Moving away from per-installation shared secrets for apps

Hi @dzagorovsky ,

Thanks for checking in. The subsequent phases of the migration were put on hold in favor of other initiatives. This means that although most marketplace installations now share a secret per-app (with some exceptions such as installations on dormant instances), the secret continues to be sent in the lifecycle payload, and frameworks continue to store secrets per-installation.

A lot has happened in the intervening time, including Forge, and this announcement by @HeyJoe that:

We’re working to combine Connect and Forge into a single, unified development experience that enables self-hosted and Atlassian-hosted apps on a single platform.
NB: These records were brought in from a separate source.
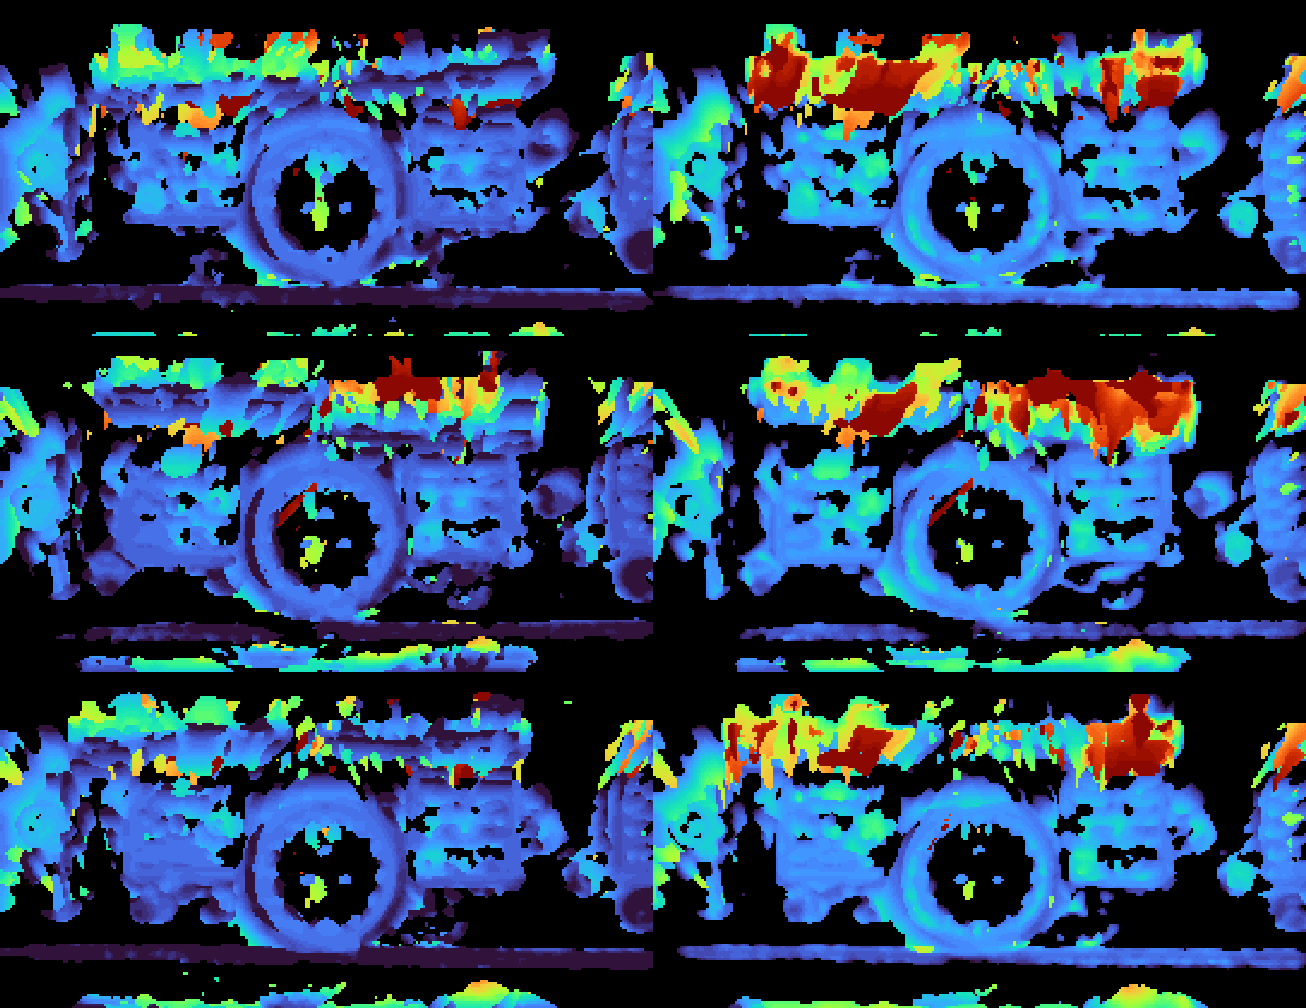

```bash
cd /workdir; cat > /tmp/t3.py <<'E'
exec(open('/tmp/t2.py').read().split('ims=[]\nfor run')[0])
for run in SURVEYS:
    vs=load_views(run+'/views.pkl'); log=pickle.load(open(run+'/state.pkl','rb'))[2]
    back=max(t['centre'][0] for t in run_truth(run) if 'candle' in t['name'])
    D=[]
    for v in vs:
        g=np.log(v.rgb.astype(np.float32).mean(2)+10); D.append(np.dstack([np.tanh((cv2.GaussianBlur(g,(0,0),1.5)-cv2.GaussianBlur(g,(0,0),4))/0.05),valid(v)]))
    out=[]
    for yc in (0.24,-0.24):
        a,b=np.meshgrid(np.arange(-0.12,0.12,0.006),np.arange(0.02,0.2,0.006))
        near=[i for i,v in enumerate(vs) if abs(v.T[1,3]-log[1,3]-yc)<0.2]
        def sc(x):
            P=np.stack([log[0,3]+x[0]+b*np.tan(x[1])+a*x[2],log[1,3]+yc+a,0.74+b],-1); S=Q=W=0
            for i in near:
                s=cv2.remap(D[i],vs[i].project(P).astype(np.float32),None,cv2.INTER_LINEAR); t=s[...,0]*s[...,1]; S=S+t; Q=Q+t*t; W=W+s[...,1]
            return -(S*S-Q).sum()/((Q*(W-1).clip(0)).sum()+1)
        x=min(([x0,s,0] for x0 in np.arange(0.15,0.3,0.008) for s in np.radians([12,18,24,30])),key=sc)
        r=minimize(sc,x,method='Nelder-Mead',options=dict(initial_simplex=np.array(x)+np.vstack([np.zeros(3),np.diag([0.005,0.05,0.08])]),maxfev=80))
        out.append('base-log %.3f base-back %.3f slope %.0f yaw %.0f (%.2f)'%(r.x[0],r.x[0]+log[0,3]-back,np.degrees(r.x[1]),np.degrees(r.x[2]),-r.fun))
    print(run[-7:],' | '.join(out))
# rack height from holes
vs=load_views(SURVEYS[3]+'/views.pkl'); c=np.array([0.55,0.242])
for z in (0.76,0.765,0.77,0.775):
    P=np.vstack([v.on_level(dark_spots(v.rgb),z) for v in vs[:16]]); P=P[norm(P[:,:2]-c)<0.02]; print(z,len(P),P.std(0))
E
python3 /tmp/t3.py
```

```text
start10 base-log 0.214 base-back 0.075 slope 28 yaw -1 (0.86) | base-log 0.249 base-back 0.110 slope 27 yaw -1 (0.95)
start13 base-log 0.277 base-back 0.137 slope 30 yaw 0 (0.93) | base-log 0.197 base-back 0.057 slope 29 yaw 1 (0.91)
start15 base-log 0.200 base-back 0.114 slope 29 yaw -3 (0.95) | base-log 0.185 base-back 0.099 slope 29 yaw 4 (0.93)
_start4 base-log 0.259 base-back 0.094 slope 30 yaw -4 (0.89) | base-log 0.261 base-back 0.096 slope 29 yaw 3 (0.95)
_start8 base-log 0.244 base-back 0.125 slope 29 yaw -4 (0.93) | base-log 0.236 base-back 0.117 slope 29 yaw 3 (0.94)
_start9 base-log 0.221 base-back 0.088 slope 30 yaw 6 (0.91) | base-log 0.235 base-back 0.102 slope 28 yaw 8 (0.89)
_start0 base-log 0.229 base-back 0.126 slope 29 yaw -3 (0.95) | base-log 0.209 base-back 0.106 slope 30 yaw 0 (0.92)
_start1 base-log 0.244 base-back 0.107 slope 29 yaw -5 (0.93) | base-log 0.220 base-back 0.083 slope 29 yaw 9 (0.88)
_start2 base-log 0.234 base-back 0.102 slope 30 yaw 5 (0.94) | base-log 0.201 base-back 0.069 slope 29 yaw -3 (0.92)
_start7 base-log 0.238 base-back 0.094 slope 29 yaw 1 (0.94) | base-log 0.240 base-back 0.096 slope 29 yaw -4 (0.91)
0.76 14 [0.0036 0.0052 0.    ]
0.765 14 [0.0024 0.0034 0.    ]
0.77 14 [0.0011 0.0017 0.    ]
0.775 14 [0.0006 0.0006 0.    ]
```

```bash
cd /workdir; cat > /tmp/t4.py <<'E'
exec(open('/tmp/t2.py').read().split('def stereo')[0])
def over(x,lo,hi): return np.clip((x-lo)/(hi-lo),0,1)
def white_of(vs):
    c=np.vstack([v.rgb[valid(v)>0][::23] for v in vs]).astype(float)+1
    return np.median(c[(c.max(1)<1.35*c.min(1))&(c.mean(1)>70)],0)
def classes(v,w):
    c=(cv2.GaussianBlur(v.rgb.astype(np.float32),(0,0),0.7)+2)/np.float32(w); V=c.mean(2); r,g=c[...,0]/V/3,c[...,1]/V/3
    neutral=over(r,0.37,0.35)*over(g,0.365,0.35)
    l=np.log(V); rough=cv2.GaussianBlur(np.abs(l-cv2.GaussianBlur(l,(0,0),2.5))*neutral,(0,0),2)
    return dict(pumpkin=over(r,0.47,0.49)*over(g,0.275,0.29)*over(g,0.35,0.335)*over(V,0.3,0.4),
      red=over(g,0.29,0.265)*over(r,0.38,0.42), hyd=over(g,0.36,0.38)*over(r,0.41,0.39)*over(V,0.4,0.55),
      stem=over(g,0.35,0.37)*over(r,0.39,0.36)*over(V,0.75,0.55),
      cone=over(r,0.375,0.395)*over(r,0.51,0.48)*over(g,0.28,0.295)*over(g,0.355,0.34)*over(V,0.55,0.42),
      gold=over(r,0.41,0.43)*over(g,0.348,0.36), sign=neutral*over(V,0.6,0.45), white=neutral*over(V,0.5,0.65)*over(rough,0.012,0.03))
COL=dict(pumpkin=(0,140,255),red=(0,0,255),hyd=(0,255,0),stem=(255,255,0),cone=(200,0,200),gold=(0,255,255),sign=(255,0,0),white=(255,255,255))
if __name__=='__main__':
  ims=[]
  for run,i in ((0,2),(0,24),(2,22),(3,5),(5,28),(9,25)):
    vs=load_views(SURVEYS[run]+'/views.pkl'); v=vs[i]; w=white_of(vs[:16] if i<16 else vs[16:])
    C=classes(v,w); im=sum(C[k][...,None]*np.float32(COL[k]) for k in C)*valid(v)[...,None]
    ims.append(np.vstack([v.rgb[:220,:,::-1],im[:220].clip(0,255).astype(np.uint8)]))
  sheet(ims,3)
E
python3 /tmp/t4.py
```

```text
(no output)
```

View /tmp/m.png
We’re making plans to finish the shared secret journey by way of this unification work, with signing of the initial install hook and dropping the sharedSecret field being a part of that plan (among other things). We expect to have a bit more news to share and opportunities to test out and give feedback on what we’re doing soon.

Thanks again,

James Hazelwood
Ecosystem Developer

3 Likes

@jhazelwood new APIs are cool, but please don’t break how current things are working, that we will not need to change all our current apps

Hi @jhazelwood,

Thanks for the detailed response, can you please clarify this exception aspect: Provided we are implementing and publishing a new Cloud app from scratch, is it safe to assume that all customers will only ever sent the shared secret so that a new custom Connect framework would not need to account for the secret in the lifecycle payload anymore?

Cheers,
Steffen

Hi @sopel,

Good question. We’ve got almost all the ingredients required to be able to disregard the secret in the payload but there are still a couple of complications that prevent me from recommending that. Secrets can still get out of sync because if a secret gets rotated (e.g. due to being leaked) it’s a matter of hours before all installations pick it up. You could store a new global secret + an old global secret as a fallback, but then the fallback would continue to work for all installs until you turned it off, which is not ideal if you’re rotating off the old secret due to a potential leak. Taking this along with the fact that we haven’t done much testing of this approach ourselves, I feel like the risk outweighs the rewards. If you’d still like to spike this approach, though, please let us know how it goes!

Thanks,
James

2 Likes

I am bit confused right now. We have one app which has same sharedSecret for all hosts.
However, there is another app I am currently testing. It gave me different sharedSecret values when installing it in two instances via DEV mode (i.e. by providing descriptor file).

So sharedSecret is same in most cases but can differ in some?

@chhantyal the secret is per-installation when you provide the descriptor file, and usually common (with the aforementioned caveats) when you install from marketplace.

when you side-load an app (i.e. install it from a https URL rather than from MPAC) you definitely don’t have a single shared secret. We use that a lot for development and monitoring (or even giving access prior to Marketplace approval, remember ;P). For us that is reason enough to support one shared secret per tenant.